A charge `Q` is enclosed by a Gaussian spherical surface of radius `R`. If the radius is doubled, then the outward electric flux will

To solve the problem, we will use Gauss's Law, which states that the electric flux (Φ) through a closed surface is proportional to the charge (Q) enclosed by that surface.

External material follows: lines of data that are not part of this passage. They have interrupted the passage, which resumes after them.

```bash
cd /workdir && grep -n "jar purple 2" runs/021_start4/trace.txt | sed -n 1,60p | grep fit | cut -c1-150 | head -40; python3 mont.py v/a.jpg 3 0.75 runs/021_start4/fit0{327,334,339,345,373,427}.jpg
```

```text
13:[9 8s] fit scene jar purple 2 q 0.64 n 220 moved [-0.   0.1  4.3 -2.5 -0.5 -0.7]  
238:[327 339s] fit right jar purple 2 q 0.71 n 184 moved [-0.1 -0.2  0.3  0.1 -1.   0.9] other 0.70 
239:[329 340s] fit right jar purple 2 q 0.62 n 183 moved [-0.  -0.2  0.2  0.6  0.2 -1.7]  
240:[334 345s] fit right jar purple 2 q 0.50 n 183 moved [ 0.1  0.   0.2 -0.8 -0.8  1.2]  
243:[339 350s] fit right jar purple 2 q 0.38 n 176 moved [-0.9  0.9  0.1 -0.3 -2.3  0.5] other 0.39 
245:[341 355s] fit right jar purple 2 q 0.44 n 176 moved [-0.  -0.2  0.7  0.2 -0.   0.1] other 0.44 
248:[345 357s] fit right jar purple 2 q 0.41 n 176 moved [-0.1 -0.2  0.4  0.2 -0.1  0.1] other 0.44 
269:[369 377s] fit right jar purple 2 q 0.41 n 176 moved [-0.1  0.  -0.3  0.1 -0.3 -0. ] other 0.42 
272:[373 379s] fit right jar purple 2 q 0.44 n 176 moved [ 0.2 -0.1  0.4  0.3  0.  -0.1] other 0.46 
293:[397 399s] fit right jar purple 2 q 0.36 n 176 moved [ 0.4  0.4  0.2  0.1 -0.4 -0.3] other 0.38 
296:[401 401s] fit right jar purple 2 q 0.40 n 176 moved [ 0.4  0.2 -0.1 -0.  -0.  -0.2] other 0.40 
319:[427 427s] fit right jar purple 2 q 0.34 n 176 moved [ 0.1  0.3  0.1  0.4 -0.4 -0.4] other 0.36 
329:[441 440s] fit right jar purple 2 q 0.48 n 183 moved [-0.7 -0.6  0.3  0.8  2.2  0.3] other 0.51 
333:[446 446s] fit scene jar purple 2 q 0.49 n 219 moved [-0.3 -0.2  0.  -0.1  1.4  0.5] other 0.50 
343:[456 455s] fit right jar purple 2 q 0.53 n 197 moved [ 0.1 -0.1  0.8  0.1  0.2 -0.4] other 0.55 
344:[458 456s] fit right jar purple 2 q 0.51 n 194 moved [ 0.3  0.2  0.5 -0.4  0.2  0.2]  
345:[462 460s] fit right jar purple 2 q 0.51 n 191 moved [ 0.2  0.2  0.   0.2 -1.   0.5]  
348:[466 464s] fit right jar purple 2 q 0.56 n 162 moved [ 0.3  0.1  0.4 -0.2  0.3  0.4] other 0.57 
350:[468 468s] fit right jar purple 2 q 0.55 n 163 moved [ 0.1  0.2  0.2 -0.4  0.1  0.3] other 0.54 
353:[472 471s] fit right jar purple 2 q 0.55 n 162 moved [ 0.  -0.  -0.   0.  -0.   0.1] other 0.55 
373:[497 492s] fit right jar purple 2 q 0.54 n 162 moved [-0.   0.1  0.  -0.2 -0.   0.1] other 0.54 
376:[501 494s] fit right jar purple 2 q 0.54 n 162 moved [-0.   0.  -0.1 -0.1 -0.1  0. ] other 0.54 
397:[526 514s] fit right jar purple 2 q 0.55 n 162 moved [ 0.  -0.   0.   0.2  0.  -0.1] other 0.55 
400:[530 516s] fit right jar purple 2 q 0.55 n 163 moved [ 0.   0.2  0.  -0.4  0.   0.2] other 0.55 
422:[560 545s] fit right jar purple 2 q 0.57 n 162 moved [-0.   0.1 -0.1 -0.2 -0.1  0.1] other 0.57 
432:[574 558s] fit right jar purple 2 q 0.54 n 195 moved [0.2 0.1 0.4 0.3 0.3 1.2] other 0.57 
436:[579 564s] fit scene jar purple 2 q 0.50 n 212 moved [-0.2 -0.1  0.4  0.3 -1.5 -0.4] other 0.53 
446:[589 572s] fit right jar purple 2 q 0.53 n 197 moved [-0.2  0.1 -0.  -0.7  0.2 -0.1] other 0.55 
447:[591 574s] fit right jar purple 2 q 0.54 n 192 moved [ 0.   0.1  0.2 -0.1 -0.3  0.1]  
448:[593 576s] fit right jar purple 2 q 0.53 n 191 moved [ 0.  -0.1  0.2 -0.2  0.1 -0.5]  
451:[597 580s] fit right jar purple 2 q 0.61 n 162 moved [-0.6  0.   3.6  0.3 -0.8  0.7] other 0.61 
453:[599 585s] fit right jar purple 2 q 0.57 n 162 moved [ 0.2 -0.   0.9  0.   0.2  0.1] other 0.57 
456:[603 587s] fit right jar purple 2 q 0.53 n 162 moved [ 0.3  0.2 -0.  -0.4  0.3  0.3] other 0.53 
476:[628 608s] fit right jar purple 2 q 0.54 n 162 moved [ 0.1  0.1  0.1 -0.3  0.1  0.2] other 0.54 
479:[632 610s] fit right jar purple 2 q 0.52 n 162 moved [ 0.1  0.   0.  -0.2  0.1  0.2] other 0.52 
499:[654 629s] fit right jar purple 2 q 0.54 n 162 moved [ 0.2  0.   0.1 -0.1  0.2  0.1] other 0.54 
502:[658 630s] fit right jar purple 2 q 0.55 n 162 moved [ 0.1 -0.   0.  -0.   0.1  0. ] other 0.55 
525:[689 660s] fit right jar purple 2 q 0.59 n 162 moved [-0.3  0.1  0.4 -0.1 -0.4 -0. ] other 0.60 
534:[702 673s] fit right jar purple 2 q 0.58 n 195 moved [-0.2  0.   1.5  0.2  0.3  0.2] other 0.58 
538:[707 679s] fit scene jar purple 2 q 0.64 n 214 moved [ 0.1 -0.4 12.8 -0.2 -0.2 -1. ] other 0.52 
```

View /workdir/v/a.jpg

The formula for Gauss's Law is given by: \[ \Phi = \frac{Q_{\text{enclosed}}}{\epsilon_0} \] where: - \(\Phi\) is the electric flux, - \(Q_{\text{enclosed}}\) is the total charge enclosed within the Gaussian surface, - \(\epsilon_0\) is the permittivity of free space. ### Step-by-Step Solution: 1. **Identify the initial conditions:** - A charge \(Q\) is enclosed by a Gaussian spherical surface of radius \(R\). - The electric flux through this surface can be calculated using Gauss's Law. 2. **Calculate the initial electric flux:** - According to Gauss's Law, the electric flux when the radius is \(R\) is: \[ \Phi = \frac{Q}{\epsilon_0} \] 3. **Change the radius of the Gaussian surface:** - Now, the radius of the Gaussian surface is doubled to \(2R\). - However, the charge \(Q\) remains the same and is still enclosed by the surface. 4. **Calculate the new electric flux:** - The electric flux through the new Gaussian surface (with radius \(2R\)) is still given by Gauss's Law: \[ \Phi' = \frac{Q}{\epsilon_0} \] 5. **Compare the initial and new electric flux:** - Since the charge \(Q\) enclosed by the Gaussian surface has not changed, the electric flux remains the same: \[ \Phi' = \Phi = \frac{Q}{\epsilon_0} \] ### Conclusion: The outward electric flux remains the same even when the radius of the Gaussian surface is doubled. Therefore, the answer is that the electric flux does not change.